Re Keep-alive, duplicates functionality within the peer protocol itself.

4.4 Error and Recovery conditions

"If a peer fails to read" does this mean that if the peer receives but cannot parse the response? If so, re-sending will not help. The peer should re-send its tracker request, rather than require the tracker to decide if the condition is transient or not. Let's push state management out to peers and not try to manage it in the tracker, where possible.

5 Operations and Manageability

As section 5 is mainly boiler-plate, I make a few general comments.

Why do we "propose" syslog and SNMP? These are surely internal management tools, and of no relevance to an internet-facing tracker protocol. Is this simply an IETF expected norm for RFCs?

6 Security Considerations

I'm concerned that the requirements referred to here need to be improved significantly, and in many sections (e.g. 6.3) simply speculate on possible options.

6.1 Authentication between Tracker and Peers

Please, please, please spare me from the hell that is implementing OAuth 2.0, just to use a simple tracker protocol. Do we have any idea what the impact of this is on the fast-start ideals put forward in PPSP itself?

6.4 Pro-incentive parameter trustfulness

This discussion really belongs in the peer protocol. We've IMO made an effort there to avoid specifying incentive schemes and methods; I don't believe this should be included in the tracker protocol.

Alternatives - using (m)DNS for location

NB doesn’t meet all requirements for TP at this point however I believe the information is already available within the peer protocol.

  • obtaining a list of peers (leecher mode) could be supported via simple DNS or MDNS within a link-local network (e.g. a single site)

  • proposing a new content streem (seeder mode) can also be supported via DNS...

  • in practice I think a peer in either mode will not participate in multiple swarms from a tracker's point of view, i.e. for a given hash a peer (even a high-end datacentre based peer) will likely not participate in multiple swarms for the same hash, i.e. the same hash may be provided through multiple peers

  • a short TTL, and the option of providing different DNS responses to different peers (IP addresses) has worked well in other geo-aware services I've worked in.

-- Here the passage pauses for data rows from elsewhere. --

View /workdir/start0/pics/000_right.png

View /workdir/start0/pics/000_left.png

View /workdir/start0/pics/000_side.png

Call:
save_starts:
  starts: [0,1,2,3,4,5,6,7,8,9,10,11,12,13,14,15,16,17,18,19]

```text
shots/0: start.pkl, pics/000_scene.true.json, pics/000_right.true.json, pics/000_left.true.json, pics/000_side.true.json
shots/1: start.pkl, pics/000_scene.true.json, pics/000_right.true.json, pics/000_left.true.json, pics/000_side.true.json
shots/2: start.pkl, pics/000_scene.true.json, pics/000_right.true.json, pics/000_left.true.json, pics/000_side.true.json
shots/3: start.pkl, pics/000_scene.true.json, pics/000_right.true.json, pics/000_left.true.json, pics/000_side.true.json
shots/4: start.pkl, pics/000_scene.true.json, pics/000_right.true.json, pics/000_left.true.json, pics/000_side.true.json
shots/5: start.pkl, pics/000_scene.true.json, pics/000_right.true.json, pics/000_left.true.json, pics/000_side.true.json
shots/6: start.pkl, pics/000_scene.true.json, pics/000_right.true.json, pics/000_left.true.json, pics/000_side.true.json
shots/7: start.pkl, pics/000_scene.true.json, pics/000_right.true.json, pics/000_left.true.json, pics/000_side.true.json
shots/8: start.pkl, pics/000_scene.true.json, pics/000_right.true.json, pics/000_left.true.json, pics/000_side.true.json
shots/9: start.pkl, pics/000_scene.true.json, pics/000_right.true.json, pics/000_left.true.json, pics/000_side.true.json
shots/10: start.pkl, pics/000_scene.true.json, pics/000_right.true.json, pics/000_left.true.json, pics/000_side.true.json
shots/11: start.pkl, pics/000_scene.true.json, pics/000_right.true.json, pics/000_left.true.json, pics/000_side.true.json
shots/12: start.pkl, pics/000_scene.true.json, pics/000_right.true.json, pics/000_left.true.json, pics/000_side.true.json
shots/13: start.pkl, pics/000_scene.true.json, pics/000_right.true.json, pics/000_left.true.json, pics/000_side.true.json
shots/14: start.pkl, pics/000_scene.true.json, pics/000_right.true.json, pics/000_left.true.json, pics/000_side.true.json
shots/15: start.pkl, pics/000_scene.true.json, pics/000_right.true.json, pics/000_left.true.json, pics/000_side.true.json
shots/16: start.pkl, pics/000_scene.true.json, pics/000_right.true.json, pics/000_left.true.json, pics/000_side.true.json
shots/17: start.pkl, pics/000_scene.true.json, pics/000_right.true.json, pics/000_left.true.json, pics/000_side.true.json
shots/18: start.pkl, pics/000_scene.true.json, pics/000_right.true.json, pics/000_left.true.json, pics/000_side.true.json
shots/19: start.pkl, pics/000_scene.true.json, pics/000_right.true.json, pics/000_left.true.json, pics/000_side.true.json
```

  • this could be supported functionally by using a ppsp:// url:

    ppsp://peer.id/hash?number&key1=value1&key2=value2&key3=value3

where key/value represent the desired swarm parameters such as chunk size etc. when the peer.id DNS name is looked up, the DNS server will return the list of peers in the usual DNS format. TTLs ensure that the operator can trade off stability for accuracy. We could debate using PTR records or other approaches but this is definitely an option.

I'd like to see a defined / standard port for the PPSP layer too btw, I'm not sure if the TP also needs its own one.

I'd see this as very similar to a simple web page with a variety of links with different peer options. In practice I think peer streams will be defined once by an operator, and the user e.g. in a web browser

Nits

  • "Then the leecher starts to initiate" -> "Then the leecher initiates"
  • "If the leecher plan to switch to another straw, it will initiate " s/straw/swarm/
  • "How the portal learn the encoding type" s/learn/learns/
  • "peer obtain above information" s/obtain/obtains/
  •   Content-Lenght: <ContentLenght> -> Content-Length: <ContentLength>
    
  • "Priority: the preference of IP address on which the requesting peer get the swarm." -> ?? I don't understand this at all sorry.